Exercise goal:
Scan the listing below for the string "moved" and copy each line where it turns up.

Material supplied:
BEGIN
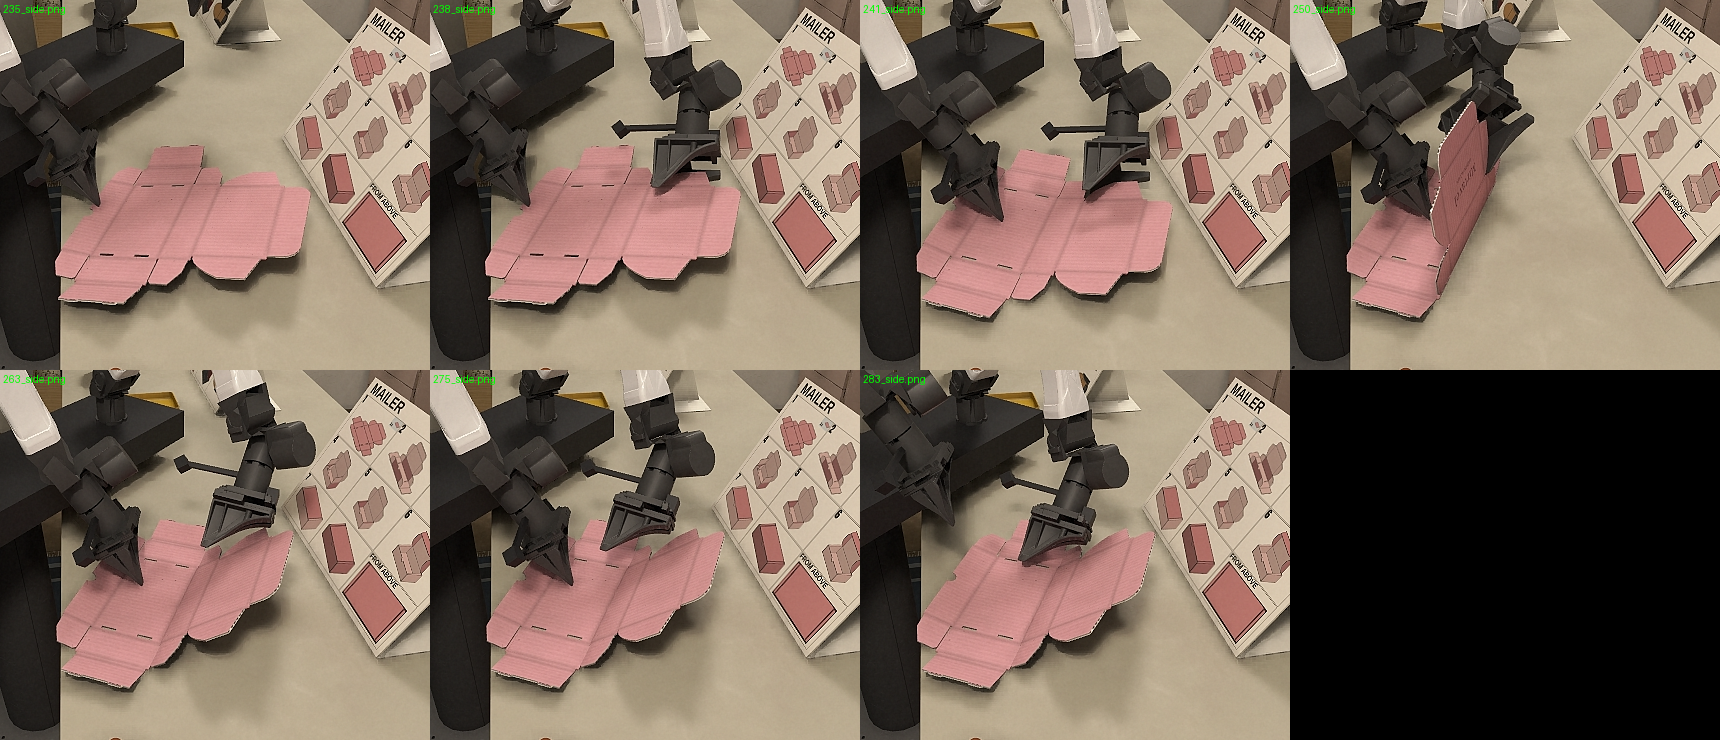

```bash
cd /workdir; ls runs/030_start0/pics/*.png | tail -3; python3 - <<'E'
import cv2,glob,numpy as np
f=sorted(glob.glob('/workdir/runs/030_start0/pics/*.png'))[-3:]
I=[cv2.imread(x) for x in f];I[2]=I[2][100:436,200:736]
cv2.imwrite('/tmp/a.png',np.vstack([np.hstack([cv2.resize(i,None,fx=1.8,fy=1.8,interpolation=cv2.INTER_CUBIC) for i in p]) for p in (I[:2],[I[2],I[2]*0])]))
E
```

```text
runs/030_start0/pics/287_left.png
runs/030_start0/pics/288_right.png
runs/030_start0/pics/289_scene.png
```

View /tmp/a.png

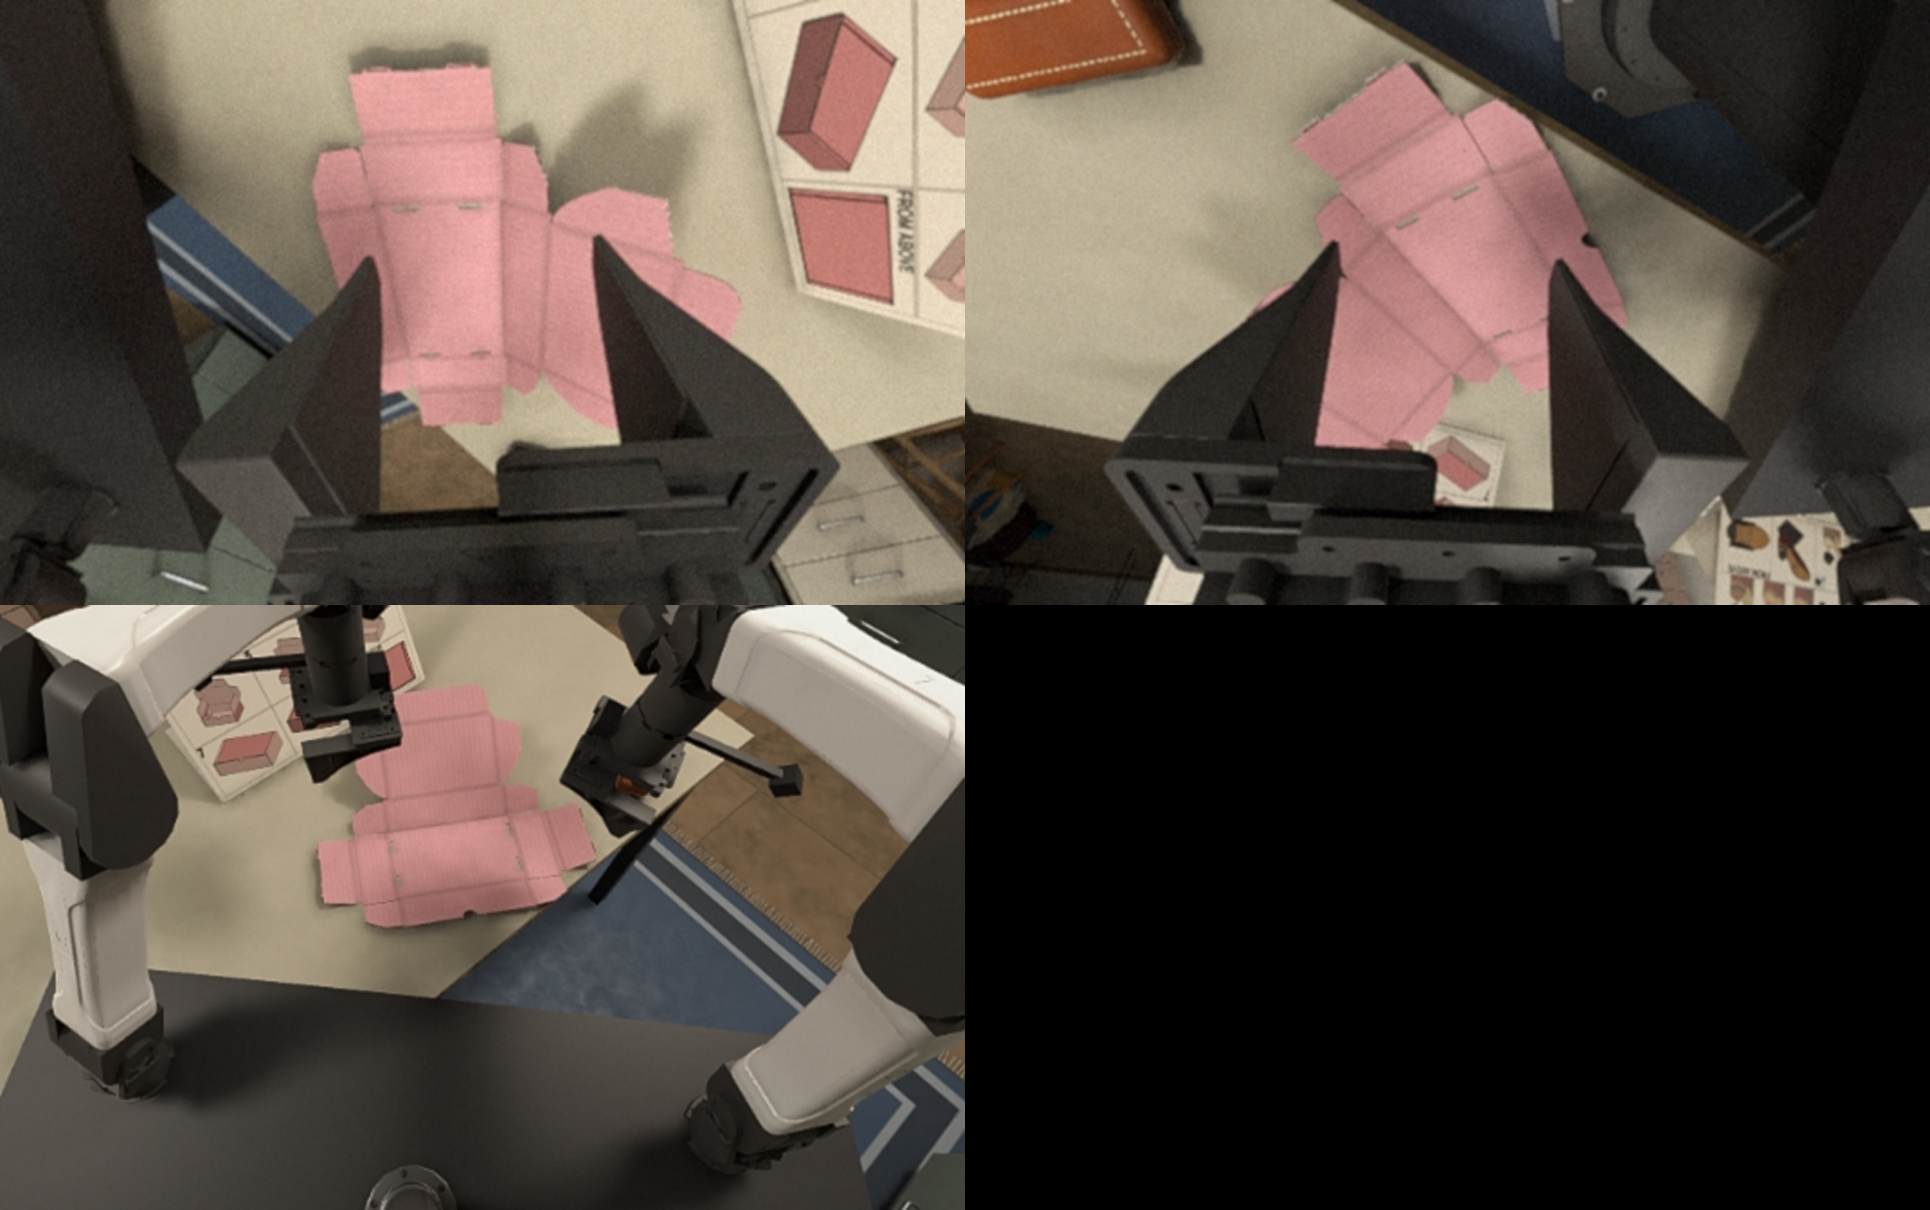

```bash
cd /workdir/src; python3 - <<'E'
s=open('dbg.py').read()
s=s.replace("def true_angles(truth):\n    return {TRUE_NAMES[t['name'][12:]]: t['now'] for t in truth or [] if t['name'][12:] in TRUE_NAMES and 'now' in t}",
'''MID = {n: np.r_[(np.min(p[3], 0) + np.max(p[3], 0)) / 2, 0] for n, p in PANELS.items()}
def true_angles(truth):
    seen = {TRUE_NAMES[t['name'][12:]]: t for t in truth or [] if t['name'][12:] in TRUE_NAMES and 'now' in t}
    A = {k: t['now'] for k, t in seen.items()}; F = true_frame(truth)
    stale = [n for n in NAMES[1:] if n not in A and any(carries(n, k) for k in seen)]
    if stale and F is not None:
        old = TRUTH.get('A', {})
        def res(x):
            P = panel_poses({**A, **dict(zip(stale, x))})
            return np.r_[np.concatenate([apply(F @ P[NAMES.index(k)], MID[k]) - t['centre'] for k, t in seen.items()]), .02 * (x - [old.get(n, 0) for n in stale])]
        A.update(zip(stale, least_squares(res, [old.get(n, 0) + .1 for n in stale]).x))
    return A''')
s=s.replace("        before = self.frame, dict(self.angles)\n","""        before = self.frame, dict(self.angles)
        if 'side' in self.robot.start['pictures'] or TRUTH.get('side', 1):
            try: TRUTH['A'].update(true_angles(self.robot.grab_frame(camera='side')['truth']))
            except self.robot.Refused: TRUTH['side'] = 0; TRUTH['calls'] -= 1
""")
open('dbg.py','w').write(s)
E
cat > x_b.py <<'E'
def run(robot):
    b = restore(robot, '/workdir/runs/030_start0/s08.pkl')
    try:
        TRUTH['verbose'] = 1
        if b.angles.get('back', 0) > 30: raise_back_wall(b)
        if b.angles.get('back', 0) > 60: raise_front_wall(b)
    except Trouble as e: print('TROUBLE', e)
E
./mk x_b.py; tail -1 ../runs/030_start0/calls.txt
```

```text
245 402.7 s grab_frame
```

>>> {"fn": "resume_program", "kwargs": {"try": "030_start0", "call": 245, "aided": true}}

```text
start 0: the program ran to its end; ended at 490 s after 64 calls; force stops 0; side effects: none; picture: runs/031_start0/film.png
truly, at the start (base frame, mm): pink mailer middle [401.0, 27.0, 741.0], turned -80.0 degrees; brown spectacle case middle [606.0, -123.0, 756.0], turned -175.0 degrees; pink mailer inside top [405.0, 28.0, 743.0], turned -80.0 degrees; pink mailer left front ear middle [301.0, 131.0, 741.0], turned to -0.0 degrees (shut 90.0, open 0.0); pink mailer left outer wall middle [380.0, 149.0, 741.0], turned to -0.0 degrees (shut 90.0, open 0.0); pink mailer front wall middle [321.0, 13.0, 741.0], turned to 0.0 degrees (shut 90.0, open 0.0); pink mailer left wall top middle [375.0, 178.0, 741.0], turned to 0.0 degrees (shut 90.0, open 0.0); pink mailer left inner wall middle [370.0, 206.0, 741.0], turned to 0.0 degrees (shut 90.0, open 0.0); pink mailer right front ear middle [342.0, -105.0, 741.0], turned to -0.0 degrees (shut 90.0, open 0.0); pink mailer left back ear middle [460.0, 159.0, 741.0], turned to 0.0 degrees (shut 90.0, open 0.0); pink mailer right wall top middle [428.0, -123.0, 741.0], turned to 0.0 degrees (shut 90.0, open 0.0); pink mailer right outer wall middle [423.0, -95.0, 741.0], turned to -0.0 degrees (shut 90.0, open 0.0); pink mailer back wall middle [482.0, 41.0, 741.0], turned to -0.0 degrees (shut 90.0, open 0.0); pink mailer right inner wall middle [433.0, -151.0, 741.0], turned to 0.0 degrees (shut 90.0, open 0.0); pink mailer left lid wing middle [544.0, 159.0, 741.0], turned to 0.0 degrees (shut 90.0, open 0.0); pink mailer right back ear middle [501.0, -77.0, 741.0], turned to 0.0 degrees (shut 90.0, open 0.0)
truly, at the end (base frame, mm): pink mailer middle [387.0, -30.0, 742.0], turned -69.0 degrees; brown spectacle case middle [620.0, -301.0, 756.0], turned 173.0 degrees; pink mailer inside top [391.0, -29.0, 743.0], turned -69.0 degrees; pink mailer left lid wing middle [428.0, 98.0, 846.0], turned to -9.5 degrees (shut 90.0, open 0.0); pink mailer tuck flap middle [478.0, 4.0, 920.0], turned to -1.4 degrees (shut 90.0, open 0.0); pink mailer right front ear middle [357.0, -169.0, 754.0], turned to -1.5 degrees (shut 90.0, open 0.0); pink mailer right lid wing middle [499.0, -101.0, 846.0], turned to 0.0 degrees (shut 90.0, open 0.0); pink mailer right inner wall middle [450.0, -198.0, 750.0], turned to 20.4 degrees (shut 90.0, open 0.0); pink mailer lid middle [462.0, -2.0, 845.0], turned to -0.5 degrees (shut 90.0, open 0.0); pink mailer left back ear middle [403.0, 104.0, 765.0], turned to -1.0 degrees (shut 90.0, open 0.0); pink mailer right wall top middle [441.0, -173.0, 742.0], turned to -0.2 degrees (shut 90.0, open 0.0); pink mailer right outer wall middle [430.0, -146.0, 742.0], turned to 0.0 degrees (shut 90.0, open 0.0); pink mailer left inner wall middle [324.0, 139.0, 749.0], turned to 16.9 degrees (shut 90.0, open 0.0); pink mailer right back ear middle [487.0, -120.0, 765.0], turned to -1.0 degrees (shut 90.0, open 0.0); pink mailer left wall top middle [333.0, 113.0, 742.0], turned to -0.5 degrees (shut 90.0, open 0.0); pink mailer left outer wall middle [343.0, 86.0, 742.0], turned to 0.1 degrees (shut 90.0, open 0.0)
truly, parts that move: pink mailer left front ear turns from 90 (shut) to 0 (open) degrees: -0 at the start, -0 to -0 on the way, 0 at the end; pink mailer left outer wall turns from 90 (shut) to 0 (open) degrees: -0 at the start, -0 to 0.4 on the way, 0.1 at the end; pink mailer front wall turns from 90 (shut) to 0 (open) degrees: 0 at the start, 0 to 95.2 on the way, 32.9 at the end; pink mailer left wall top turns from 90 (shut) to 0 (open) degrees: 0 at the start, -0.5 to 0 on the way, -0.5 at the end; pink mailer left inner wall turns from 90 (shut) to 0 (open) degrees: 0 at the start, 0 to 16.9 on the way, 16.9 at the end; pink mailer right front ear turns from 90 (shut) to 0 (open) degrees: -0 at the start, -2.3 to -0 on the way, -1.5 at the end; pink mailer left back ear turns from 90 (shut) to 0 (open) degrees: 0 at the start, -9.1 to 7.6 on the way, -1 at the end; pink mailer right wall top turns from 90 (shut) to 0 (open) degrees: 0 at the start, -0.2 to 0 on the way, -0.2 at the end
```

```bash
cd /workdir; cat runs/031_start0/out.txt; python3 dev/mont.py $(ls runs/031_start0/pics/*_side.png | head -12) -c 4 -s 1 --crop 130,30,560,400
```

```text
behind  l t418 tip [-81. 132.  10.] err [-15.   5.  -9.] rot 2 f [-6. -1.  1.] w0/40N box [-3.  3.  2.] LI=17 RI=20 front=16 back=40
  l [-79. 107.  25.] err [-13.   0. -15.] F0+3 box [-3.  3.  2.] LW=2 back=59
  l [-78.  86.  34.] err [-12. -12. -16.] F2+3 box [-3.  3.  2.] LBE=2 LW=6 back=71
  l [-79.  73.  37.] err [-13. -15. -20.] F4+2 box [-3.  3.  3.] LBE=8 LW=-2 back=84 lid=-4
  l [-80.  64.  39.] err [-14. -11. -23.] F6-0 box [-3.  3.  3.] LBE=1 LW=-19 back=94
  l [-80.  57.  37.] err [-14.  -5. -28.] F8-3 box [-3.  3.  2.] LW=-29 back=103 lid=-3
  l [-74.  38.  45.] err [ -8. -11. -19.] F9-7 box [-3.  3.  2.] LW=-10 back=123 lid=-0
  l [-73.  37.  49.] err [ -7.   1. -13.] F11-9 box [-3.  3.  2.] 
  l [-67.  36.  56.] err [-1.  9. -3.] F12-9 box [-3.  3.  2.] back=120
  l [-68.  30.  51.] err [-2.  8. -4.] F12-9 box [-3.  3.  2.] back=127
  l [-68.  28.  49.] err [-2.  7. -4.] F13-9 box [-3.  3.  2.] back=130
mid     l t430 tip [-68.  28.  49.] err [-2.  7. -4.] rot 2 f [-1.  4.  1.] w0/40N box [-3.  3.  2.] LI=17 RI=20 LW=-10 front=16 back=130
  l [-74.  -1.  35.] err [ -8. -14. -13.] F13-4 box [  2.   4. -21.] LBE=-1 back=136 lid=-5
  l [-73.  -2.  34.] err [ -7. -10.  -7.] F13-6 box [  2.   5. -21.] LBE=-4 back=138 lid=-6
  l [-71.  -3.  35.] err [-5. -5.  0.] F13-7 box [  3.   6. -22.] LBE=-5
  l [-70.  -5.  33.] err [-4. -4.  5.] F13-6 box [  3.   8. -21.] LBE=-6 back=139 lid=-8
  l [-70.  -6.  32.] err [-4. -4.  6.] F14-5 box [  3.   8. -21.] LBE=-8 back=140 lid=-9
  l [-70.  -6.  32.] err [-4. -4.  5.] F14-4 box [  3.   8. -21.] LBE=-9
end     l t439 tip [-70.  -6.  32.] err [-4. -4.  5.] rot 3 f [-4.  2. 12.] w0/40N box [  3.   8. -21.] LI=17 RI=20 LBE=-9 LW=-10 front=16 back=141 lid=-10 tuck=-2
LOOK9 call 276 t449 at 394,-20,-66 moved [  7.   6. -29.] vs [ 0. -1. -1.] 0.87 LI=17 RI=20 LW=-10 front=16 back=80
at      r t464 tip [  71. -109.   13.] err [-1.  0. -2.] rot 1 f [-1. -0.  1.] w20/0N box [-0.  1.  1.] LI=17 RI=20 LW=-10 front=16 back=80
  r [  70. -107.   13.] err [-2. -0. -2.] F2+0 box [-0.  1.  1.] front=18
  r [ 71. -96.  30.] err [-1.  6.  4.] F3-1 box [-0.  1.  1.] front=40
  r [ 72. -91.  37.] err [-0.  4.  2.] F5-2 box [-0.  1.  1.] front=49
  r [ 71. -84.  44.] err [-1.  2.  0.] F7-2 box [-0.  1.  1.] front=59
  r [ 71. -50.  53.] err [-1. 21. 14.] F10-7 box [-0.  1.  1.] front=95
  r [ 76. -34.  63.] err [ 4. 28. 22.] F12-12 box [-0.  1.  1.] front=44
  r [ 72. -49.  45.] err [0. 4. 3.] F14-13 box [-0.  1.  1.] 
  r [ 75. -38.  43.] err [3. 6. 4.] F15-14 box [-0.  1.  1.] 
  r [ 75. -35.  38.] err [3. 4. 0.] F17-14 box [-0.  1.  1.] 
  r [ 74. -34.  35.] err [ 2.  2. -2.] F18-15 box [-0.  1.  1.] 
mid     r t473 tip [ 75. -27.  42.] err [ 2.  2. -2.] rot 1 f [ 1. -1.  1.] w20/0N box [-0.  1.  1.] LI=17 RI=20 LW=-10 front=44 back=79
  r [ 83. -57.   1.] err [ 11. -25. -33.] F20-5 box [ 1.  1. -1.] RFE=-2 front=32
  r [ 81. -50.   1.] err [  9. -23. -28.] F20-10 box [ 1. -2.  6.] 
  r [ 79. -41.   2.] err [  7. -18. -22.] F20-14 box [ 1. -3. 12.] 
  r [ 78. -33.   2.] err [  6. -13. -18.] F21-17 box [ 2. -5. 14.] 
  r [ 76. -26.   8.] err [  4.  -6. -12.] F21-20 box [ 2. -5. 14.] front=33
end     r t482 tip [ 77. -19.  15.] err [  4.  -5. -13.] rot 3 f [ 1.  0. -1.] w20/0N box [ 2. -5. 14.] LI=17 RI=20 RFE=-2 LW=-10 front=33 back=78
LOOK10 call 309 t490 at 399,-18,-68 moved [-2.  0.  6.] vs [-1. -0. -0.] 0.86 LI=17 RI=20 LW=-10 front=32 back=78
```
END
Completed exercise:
LOOK9 call 276 t449 at 394,-20,-66 moved [  7.   6. -29.] vs [ 0. -1. -1.] 0.87 LI=17 RI=20 LW=-10 front=16 back=80
LOOK10 call 309 t490 at 399,-18,-68 moved [-2.  0.  6.] vs [-1. -0. -0.] 0.86 LI=17 RI=20 LW=-10 front=32 back=78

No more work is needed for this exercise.